Friday, May 13, 2011

If Only...

If only... Do you ever say those words?  A rhetorical question, I know.  We all say that.  If only I could lose 10 lbs...  If only my kids would listen...  If only I had more money... 

In the moments that followed Mike's death, I cannot tell you how many times I asked that question.  If only I had taken Mike's symtoms more seriously, if only the dr. had told him to go to the emergency room, if only money hadn't been so tight then Mike would have gone to the dr earlier, if only he had been given an echo cardiogram they would have seen the defect, if only I had gone into the room at 11:30 instead of noon.  I was eaten up with guilt.  I thought if I had done something different I would have been able to change it all.  Then there are these  if only questions... if only I had been a better wife, if only I had told him I loved him one more time, if only he really knew how I felt, if only I had one more moment back.  I was consumed for weeks about the if onlys... I so wanted what happened to change.  I wanted him back so badly I created ideas in my head of what I could have, or more importantly, should have done that would have saved his life.  It was all I thought of every moment. 
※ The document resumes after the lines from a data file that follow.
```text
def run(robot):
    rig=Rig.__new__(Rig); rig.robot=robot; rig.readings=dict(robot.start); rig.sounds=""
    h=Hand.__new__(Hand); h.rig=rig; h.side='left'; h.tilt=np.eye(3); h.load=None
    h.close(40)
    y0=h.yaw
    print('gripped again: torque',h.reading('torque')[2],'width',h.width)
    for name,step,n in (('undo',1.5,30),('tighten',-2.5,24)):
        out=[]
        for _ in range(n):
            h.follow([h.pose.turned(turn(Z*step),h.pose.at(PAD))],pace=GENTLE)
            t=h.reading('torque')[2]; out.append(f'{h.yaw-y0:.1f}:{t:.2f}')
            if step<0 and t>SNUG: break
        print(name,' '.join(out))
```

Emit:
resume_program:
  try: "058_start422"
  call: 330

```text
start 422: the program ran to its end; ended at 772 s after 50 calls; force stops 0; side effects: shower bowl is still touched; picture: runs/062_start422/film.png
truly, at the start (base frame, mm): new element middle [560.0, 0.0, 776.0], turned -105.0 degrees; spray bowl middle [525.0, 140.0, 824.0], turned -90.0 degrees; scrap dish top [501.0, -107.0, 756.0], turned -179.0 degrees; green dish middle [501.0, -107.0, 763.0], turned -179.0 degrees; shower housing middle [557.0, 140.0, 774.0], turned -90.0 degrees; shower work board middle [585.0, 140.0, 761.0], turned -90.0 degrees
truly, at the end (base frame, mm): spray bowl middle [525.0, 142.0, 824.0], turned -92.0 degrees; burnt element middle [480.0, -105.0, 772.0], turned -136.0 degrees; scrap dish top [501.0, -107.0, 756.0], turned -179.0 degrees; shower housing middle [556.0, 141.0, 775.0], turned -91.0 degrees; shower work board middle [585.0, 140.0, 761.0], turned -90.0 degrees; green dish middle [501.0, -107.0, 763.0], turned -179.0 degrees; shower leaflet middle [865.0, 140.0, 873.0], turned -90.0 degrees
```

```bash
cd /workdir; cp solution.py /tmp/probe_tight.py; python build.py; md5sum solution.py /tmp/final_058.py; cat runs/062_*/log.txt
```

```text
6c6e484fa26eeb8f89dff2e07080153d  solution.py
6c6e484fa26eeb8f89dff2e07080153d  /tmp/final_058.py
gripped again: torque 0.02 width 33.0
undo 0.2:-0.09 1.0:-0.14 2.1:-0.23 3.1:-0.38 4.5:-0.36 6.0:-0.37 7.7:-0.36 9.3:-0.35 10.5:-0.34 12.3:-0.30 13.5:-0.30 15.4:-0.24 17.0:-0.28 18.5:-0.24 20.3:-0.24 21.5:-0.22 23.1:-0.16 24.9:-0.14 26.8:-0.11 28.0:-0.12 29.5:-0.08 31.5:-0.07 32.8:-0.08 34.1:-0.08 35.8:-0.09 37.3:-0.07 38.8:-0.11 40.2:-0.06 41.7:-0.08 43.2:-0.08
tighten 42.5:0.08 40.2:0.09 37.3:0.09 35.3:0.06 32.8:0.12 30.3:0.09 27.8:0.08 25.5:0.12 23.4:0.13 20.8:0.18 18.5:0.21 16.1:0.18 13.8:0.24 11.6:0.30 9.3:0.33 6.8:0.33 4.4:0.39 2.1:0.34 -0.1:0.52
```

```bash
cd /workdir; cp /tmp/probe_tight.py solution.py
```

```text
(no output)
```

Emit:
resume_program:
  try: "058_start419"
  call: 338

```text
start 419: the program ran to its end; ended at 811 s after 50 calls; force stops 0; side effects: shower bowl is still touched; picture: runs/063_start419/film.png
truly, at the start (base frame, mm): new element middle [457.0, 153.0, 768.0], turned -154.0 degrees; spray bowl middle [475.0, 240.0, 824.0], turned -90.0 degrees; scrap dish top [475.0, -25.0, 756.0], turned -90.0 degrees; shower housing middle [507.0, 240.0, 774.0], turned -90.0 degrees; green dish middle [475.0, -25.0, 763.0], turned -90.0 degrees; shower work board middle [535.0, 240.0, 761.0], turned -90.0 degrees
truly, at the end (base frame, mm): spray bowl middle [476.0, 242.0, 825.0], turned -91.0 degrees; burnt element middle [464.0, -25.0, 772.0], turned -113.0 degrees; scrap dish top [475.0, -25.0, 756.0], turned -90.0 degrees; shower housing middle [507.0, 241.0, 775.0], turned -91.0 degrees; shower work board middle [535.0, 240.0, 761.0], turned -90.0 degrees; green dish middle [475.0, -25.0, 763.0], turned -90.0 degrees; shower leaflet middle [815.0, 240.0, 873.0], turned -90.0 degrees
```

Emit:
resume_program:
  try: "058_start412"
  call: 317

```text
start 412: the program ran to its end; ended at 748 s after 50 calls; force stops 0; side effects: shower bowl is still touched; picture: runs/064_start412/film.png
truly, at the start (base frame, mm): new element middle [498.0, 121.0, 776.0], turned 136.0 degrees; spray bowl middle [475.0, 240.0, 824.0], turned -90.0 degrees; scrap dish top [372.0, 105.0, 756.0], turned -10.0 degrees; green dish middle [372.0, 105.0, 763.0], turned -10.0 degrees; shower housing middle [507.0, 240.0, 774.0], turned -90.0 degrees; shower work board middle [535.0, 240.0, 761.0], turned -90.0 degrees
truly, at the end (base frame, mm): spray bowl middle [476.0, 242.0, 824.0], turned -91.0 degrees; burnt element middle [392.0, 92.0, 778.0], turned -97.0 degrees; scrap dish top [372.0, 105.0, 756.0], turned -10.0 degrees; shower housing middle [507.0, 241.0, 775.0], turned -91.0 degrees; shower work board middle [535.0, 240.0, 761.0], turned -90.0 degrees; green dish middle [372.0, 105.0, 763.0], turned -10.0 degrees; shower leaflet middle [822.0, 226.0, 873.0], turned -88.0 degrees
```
Finally one day I just said...I didn't, so now what?  Mike wasn't coming back and I couldn't change that with my if onlys.  And if I continued to ask if only, I would never get over my guilt. I started to remember all that I did do.  I comforted Mike.  I told him I loved him the night before he died.  I layed with him in the bed that morning and rubbed his head.  I did love him enough and he knew it.  I have to hold onto all the wonders that we had.  And learn from what I didn't do.  

So anyone who is reading this and is asking if only, go back and think of the things you did right and hold onto them.  Don't let the guilt eat you up.  Regrets are hard to live with.  Use today to tell your family and friends you love them, to say thank you to someone special, to laugh a little louder or just smile at a stranger.  Because you have the power to change the if onlys to right now.